Germany to Facebook: Stop forcing users to share data


The Facebook app icon is shown on an iPhone on Feb. 19, 2014, in  New York. Apple says it has banned a Facebook-made app that paid users, including teenagers, to extensively track their data. The app, Facebook Research, tracked people's phone and web activity in exchange for payments.
The Facebook app icon is shown on an iPhone on Feb. 19, 2014, in New York. Apple says it has banned a Facebook-made app that paid users, including teenagers, to extensively track their data. The app, Facebook Research, tracked people's phone and web activity in exchange for payments.

BERLIN-Facebook is pushing back against a German ruling that could make it harder for the company to combine data from all the services it runs in order to target ads even more precisely.

Thursday's ruling, though aimed at current practices, hints at potential troubles ahead if Facebook follows through with plans to integrate the messaging functions of WhatsApp, Instagram and Messenger as early as next year.

German antitrust authorities ruled Thursday that Facebook was exploiting its dominance in social media to force users to share data from other Facebook-owned services like WhatsApp and Instagram, as well as third-party websites through the "Like" and "Share" buttons.

The Federal Cartel Office, or Bundeskartellamt, isn't contesting Facebook's use of customer data to target ads on the main Facebook service. Rather, the ruling said Facebook should have to get permission separately before using customer data from other apps and websites to do so.

Facebook said it would appeal.

The company currently collects data on users' activities on Facebook and the other apps it owns, along with third-party websites. So, what someone views, likes or shares on Instagram-or the broader web-could be used to show that person an ad on Facebook.

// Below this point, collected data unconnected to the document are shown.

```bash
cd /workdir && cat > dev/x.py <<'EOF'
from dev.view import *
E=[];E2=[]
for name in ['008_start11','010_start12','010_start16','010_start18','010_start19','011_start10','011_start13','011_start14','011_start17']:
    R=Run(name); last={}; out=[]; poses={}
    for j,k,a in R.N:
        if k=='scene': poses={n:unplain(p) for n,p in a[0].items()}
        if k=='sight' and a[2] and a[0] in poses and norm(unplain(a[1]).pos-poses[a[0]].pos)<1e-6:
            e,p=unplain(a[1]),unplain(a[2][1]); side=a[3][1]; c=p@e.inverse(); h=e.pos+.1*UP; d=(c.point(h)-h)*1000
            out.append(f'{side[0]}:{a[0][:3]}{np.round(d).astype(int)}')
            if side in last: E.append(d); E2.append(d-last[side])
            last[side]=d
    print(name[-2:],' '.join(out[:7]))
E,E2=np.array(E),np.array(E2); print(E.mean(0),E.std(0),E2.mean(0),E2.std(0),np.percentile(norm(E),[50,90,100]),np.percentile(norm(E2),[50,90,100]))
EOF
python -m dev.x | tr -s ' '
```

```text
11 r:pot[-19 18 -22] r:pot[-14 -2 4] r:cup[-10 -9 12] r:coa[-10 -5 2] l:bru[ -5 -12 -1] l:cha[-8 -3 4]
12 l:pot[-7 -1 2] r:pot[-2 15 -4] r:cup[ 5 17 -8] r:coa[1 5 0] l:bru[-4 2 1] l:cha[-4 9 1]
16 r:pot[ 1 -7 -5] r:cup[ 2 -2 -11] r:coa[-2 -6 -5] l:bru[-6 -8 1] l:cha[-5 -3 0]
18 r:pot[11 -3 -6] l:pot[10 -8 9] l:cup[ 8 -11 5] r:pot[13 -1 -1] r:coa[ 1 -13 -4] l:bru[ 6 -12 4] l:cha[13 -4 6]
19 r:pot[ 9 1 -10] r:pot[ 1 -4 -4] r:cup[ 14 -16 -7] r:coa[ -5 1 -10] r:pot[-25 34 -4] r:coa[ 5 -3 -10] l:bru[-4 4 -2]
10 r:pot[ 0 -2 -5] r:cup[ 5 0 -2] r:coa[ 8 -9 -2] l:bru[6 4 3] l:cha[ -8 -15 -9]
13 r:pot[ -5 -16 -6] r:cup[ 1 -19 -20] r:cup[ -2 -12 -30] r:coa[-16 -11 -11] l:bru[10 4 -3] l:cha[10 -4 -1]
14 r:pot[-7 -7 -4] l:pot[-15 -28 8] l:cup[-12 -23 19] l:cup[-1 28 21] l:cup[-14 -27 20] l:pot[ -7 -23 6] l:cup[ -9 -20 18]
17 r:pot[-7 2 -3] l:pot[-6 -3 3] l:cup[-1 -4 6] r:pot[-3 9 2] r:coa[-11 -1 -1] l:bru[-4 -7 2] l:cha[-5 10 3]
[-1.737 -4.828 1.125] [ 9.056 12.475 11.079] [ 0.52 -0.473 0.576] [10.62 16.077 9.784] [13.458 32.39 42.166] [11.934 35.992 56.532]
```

Facebook also has been moving to further integrate WhatsApp and Instagram into its main service after initially promising to keep both as stand-alone companies when it bought them.

Although Facebook hasn't given many details on its plans to integrate messaging, CEO Mark Zuckerberg said recently that the idea is to help users message one another more easily, without having to worry about who's on which service. The company also said it would encrypt all the messaging services, something it does by default only with WhatsApp.

But critics have raised another possible reason-the threat of antitrust crackdowns. Essentially, if Facebook combines its messaging services so that they are different in name and design only, it will be much more difficult, if not impossible, to then separate out and spin off Instagram and WhatsApp as separate companies.

Combining the three services also lets Facebook build more complete data profiles on all of its users. Already, businesses can already target Facebook and Instagram users together with the same ad campaign, and ads are likely coming to WhatsApp eventually.

Then there's competition from other messaging services, such as Apple's or Google's. Users are more likely to stay within Facebook's properties if they can easily message their friends across different services, rather than having to switch between Messenger, WhatsApp and Instagram.

In ruling that Facebook was a "dominant company," the Cartel Office said it was subject to "special obligations under competition law" and "must take into account that Facebook users practically cannot switch to other social networks."

"The only choice the user has is either to accept the comprehensive combination of data or to refrain from using the social network," it said in its judgment.